The detection surface below shows the estimated probability that an animal centred at each point is caught at all. Its total is the effective sampling area: the array reaches beyond its own footprint but fades within a few sigma, which is exactly the region a fixed buffer tries, and fails, to guess.

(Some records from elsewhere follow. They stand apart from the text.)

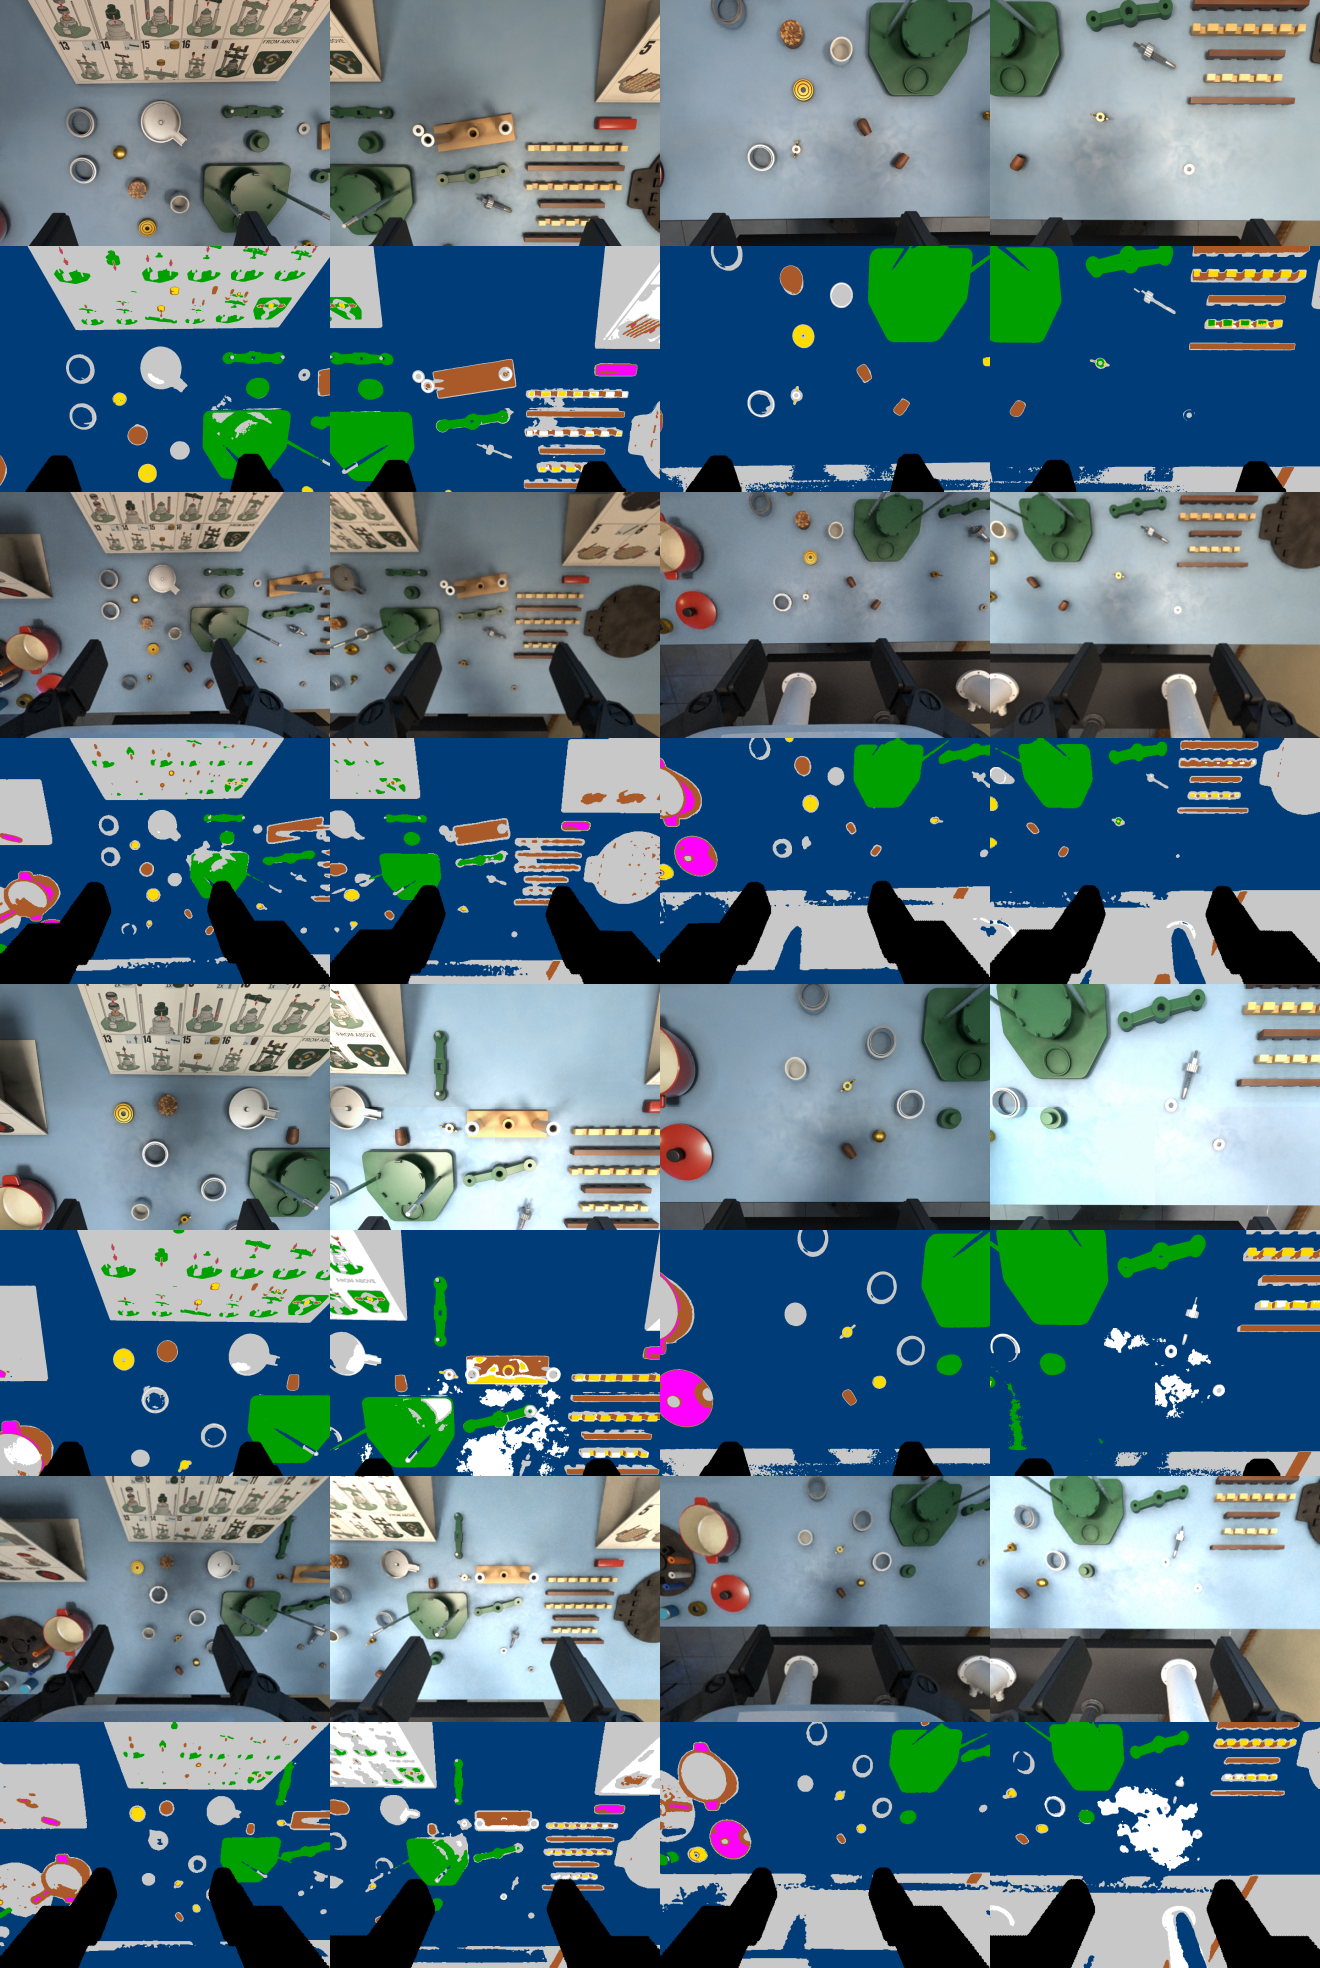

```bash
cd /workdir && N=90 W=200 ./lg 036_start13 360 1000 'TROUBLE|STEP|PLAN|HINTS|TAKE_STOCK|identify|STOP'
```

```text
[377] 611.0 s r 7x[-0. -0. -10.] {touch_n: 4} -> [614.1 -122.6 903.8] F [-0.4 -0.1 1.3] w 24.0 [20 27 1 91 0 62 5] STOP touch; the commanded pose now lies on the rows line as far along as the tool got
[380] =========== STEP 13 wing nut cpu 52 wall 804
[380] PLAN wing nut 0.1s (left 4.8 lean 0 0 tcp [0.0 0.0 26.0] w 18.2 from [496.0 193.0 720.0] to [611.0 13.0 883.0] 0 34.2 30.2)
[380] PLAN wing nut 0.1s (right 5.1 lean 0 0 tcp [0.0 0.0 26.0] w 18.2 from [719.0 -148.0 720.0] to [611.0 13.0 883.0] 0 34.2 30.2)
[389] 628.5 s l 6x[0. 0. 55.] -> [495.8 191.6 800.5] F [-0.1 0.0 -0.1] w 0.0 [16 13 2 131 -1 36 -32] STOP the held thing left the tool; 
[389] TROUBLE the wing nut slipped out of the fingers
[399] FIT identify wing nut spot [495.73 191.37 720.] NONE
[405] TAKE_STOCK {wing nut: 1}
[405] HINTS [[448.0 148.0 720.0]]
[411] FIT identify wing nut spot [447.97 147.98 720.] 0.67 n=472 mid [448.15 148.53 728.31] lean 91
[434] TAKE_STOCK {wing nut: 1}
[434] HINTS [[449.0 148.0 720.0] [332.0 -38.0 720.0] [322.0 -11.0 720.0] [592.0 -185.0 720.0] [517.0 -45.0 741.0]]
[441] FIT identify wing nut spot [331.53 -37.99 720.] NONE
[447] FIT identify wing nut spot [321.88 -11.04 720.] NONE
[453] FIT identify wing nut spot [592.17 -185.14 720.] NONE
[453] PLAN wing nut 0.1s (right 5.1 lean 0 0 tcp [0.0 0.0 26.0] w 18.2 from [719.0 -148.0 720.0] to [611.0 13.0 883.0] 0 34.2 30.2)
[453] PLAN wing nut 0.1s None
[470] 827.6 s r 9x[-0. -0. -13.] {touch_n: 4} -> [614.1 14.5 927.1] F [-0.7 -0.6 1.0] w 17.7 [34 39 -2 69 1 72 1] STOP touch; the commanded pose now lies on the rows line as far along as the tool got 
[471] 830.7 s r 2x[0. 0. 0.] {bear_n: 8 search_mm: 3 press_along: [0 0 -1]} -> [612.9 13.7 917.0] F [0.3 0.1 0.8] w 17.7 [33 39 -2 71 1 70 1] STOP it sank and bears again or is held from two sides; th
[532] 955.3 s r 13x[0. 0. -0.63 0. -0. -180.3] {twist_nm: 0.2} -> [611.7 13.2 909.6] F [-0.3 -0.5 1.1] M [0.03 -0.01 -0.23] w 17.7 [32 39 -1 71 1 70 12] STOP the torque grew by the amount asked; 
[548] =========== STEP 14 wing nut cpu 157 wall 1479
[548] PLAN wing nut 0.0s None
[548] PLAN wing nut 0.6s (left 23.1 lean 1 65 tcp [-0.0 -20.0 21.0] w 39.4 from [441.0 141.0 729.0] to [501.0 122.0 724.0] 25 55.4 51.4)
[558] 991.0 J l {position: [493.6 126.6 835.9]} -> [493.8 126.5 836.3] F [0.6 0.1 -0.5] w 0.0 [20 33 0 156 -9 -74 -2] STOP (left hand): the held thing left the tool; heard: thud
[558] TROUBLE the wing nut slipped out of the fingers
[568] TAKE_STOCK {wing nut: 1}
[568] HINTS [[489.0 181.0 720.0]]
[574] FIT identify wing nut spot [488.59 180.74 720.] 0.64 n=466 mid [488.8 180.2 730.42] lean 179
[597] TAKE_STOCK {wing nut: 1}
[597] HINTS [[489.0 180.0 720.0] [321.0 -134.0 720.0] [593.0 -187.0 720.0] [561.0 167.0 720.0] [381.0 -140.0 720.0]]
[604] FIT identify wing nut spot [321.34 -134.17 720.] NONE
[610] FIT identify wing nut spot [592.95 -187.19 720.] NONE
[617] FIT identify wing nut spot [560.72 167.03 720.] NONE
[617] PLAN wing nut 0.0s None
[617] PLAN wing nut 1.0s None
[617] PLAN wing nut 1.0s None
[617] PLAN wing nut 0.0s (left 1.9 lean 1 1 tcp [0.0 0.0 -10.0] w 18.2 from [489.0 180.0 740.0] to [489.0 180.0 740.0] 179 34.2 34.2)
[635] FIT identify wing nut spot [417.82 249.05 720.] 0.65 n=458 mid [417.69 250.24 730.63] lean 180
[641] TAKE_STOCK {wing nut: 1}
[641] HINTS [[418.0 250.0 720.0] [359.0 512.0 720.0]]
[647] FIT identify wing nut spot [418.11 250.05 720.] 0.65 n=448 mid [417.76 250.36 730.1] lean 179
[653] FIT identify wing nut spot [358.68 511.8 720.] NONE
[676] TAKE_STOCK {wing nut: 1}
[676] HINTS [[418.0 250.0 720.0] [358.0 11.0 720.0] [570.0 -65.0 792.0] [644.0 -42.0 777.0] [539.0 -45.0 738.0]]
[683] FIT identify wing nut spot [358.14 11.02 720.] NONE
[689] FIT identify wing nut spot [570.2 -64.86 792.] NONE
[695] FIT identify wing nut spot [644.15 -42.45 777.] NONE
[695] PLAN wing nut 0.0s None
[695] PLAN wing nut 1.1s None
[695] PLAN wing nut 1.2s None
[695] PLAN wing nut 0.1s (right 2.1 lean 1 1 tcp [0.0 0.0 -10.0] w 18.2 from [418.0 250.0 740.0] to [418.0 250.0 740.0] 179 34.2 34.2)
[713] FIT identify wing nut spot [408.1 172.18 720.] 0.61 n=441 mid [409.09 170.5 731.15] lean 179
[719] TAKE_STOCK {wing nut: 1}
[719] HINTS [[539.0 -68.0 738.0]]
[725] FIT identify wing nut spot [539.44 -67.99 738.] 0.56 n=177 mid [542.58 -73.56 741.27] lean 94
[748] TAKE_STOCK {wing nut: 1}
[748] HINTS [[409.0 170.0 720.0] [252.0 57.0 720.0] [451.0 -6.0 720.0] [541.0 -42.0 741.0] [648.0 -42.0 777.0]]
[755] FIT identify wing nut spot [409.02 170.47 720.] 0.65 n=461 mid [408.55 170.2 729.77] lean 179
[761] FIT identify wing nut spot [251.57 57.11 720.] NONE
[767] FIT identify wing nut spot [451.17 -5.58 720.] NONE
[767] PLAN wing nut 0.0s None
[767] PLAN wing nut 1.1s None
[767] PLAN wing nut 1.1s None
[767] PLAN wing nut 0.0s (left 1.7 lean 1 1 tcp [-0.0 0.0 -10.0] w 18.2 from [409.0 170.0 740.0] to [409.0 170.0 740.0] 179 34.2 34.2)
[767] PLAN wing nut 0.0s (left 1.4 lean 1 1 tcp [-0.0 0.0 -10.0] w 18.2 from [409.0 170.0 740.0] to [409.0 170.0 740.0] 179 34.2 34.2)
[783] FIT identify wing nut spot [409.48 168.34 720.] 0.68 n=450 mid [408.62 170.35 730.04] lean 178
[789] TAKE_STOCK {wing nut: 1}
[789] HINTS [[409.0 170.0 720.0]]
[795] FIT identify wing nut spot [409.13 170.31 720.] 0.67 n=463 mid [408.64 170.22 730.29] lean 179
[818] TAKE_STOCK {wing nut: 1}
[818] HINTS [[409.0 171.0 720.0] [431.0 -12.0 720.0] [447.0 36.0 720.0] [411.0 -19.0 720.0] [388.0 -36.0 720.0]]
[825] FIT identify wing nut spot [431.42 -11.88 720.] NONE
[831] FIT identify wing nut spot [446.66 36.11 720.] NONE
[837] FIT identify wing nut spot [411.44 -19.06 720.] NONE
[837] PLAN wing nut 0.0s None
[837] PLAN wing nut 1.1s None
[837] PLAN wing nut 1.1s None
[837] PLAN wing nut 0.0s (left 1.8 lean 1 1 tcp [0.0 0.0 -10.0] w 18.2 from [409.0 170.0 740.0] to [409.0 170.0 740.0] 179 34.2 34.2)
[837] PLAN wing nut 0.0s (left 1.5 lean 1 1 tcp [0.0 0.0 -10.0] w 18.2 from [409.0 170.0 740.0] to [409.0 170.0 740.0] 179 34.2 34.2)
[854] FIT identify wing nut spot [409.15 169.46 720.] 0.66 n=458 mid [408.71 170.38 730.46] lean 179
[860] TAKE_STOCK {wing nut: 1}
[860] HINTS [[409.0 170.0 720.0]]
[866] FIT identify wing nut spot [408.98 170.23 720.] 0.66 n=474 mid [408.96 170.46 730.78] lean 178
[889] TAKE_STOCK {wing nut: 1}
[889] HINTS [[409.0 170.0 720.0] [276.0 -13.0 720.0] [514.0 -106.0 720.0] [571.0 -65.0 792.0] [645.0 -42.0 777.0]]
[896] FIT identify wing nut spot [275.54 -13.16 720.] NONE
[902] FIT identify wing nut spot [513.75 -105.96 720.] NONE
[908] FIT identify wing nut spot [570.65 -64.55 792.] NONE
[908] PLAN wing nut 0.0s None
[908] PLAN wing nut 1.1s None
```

gdf <- data.frame(x = G[, 1], y = G[, 2], pdot = pdh)
p2 <- ggplot(gdf, aes(x, y, fill = pdot)) +
  geom_raster(interpolate = TRUE) +
  geom_point(data = as.data.frame(traps), aes(x, y), inherit.aes = FALSE,
             shape = 3, colour = ink, size = 1.6, stroke = 0.5) +
  scale_fill_gradient(low = paper, high = forest, name = "P(detected)") +
  coord_equal() +
  labs(x = "easting", y = "northing",
       title = "Effective sampling area",
       subtitle = paste0("a_eff = ", round(a_eff, 1), " over a state-space of ", A)) +
  theme_te()
p2
A smooth heatmap over the state-space shading from pale to dark green, brightest across the trap grid and fading outward, with small dark points marking the traps.
Figure 2: Estimated probability of detection as a function of an animal’s activity-centre location (paper to forest gradient), with traps overlaid. The integral of this surface is the effective sampling area; it extends past the array but decays smoothly, so no single buffer width reproduces it.

Takeaways

Non-spatial capture-recapture answers a question with no clean edge: how many animals were exposed to the array. Converting that to density needs an area that the data do not define, and the answer swings several-fold with the buffer you pick. SCR makes the activity centre a latent variable, ties detection to distance through g0 and sigma, and estimates density directly with a principled effective sampling area. The whole likelihood is a grid integral and an optim call; no specialised package is needed to see how it works. The spatial recaptures do the heavy lifting, so the next post looks at how trap spacing and array extent govern whether sigma, and therefore density, can be estimated with any precision.

References

Efford, M. 2004. Density estimation in live-trapping studies. Oikos 106(3):598-610 (10.1111/j.0030-1299.2004.13043.x).

Borchers, D. L. and Efford, M. G. 2008. Spatially explicit maximum likelihood methods for capture-recapture studies. Biometrics 64(2):377-385 (10.1111/j.1541-0420.2007.00927.x).

Efford, M. G., Borchers, D. L. and Byrom, A. E. 2009. Density estimation by spatially explicit capture-recapture: likelihood-based methods. In: Modeling Demographic Processes in Marked Populations, Springer (10.1007/978-0-387-78151-8_11).

Royle, J. A. and Young, K. V. 2008. A hierarchical model for spatial capture-recapture data. Ecology 89(8):2281-2289 (10.1890/07-0601.1).

Otis, D. L., Burnham, K. P., White, G. C. and Anderson, D. R. 1978. Statistical inference from capture data on closed animal populations. Wildlife Monographs 62:3-135 (10.2307/3830650).

Royle, J. A., Chandler, R. B., Sollmann, R. and Gardner, B. 2014. Spatial Capture-Recapture. Academic Press (ISBN 978-0-12-405939-9).